After a big sigh, I grabbed a bowl of cherries and my laptop. I turned up the volume for Bobby D., then I thumbed to the doggy eared pages I had so recently read and typed up my favorite lines... the Whats of What Is The What.
But we're no longer rain, I said, we're no longer seeds. We're men. Now we can stand and decide. This is our first chance to chose our own unknown. I'm so proud of everything we've done, my brothers, and if we're fortunate enough to fly and land in a new place, we must continue. As impossible as it sounds, we must keep walking. And yes, there has been suffering, but now there will be grace. There has been pain but now there will be serenity.
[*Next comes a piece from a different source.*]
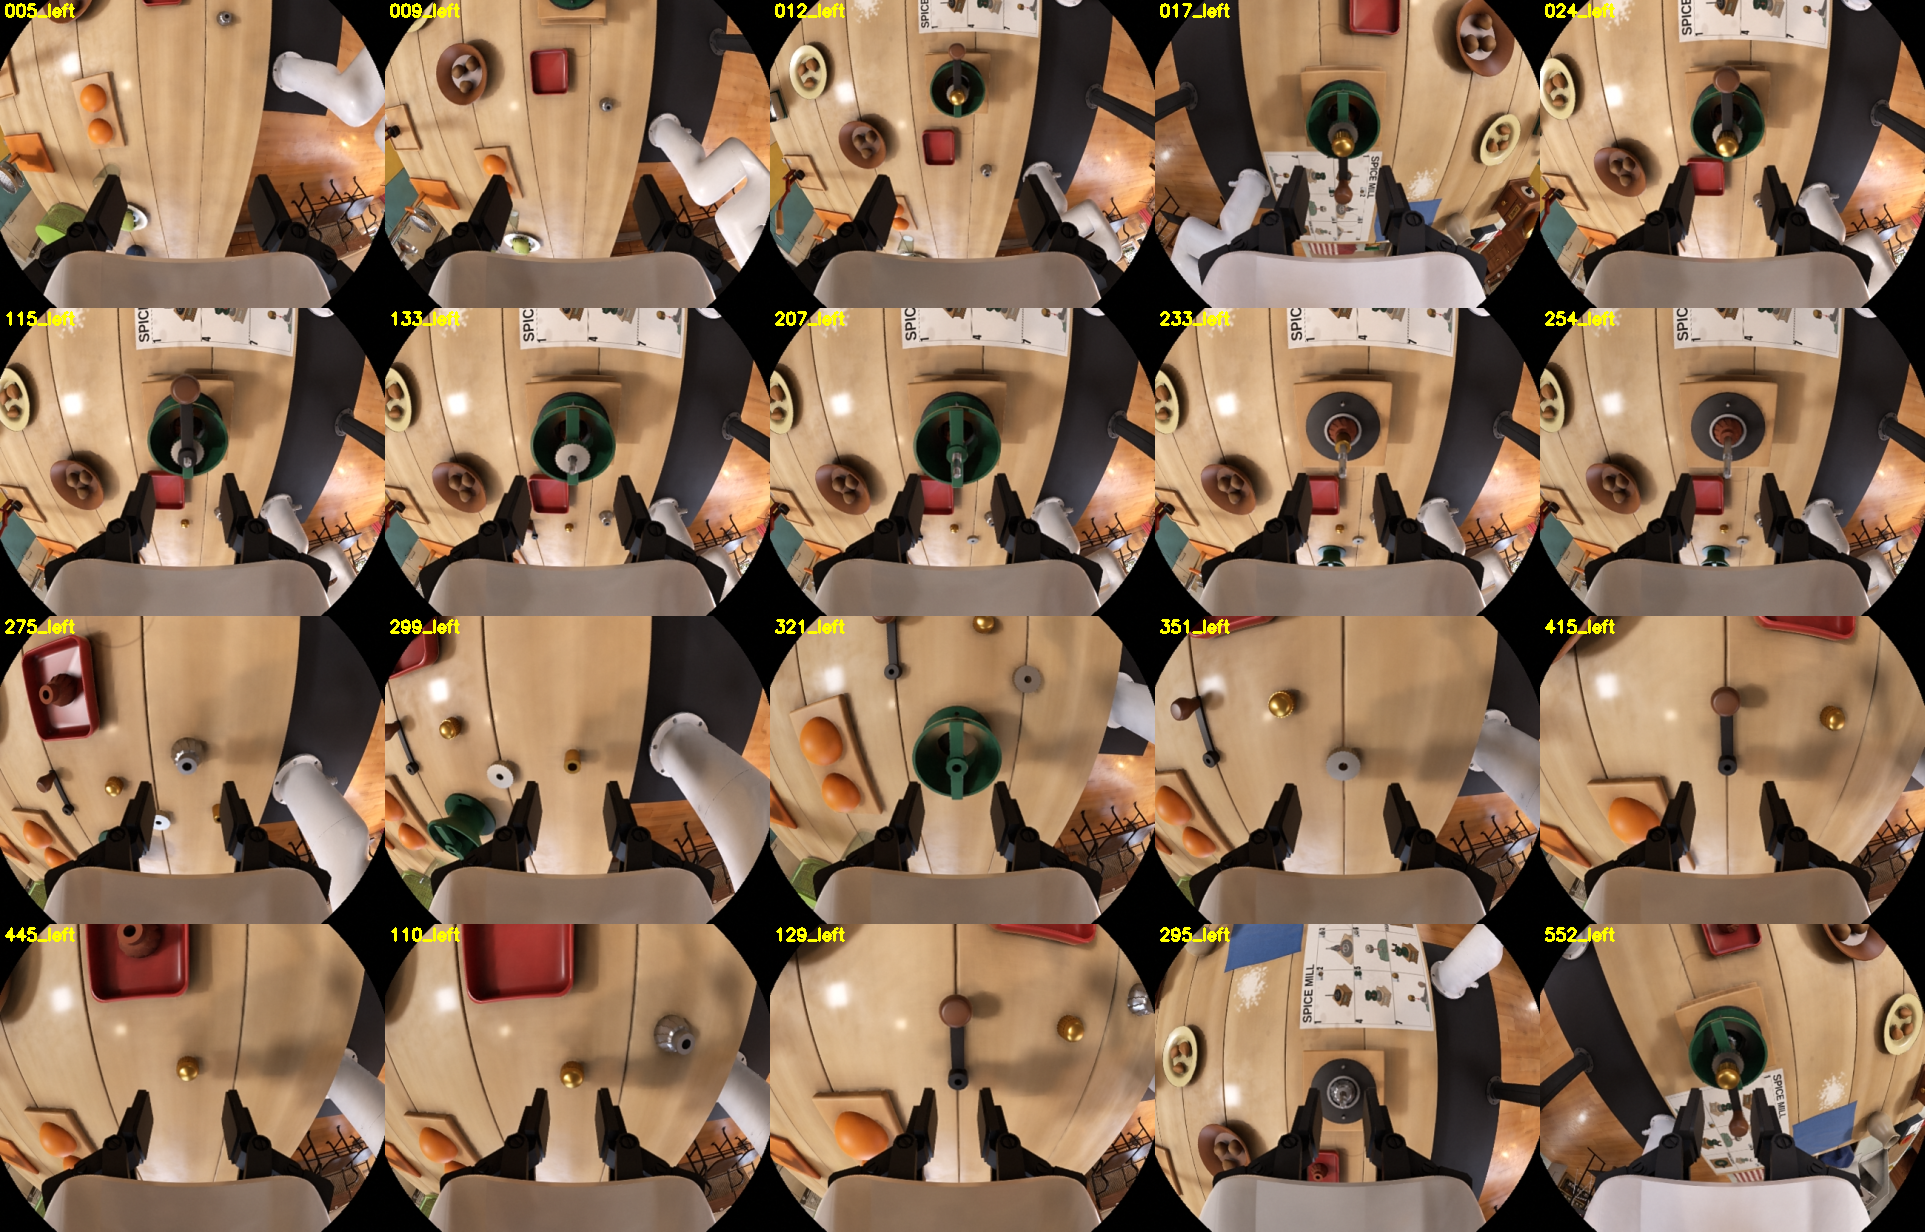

No one has been tried as we have been tried, and now this is our reward, whether it be heaven or something less than that.In my own reality, it's Memorial Day, a day where folks across the city and country are given a day off to remember we are a nation still in war before they kick up their heels and barbecue in the park with friends.
This journey was an act of reckless faith.
In my own reality, I am curled up in white linen and staring out my window towards the park, wishing again and again I had more friends to embrace and parade with on this blank canvas of a Monday. I'm left clutching at my comforter, in all its irony, wanting to strangle it until somehow the people I desire draw closer and the ones I detest slink away. I wonder if this approach has ever worked for anyone... do I even have a chance?
This is part of my journey of reckless faith; this is my chapter of absenteeism, hugged by empty pages. This is something I've got to march through like a little Lost Girl, which is exactly what I am, even though I'm simultaneously so very very old. After a history of mild tribulation I made it to the promise land, where one goes to get beat up a bit more before heaven. Ah, sweet and succulent Samsara! How good you are to me! -Engulfing me in flames of loneliness until I'm burnt, dead, and ready for the Truth, a real holy land.
I don't want my readers to be confused - I am not putting myself on par with the real Lost Boys and Girls. My life has been nothing but peaches and sunshine compared to Valentino Achak Deng's. Blame my overt emotions and wild empathy to find the deep rooted parallels of our very opposite lives, but it's also like the book said,
Humans are divided between those who can still look through the eyes of youth and those who cannot. Though it causes me frequent pain, I find it very easy to place myself in the shoes of almost any boy and can conjure my own youth with an ease that is troublesome.The process of being young is indeed troublesome. Like so many, I abandoned the life I once knew with a grand escape route and I planted myself in new dirt. It's true that I am no longer a seed, but it would be entirely inacurate to call myself grown. I may carry the wisdom of my ancestors, and I may have been raised to speak dogmatically and unnecessarily proud, but it is striking how little and raw I can still feel.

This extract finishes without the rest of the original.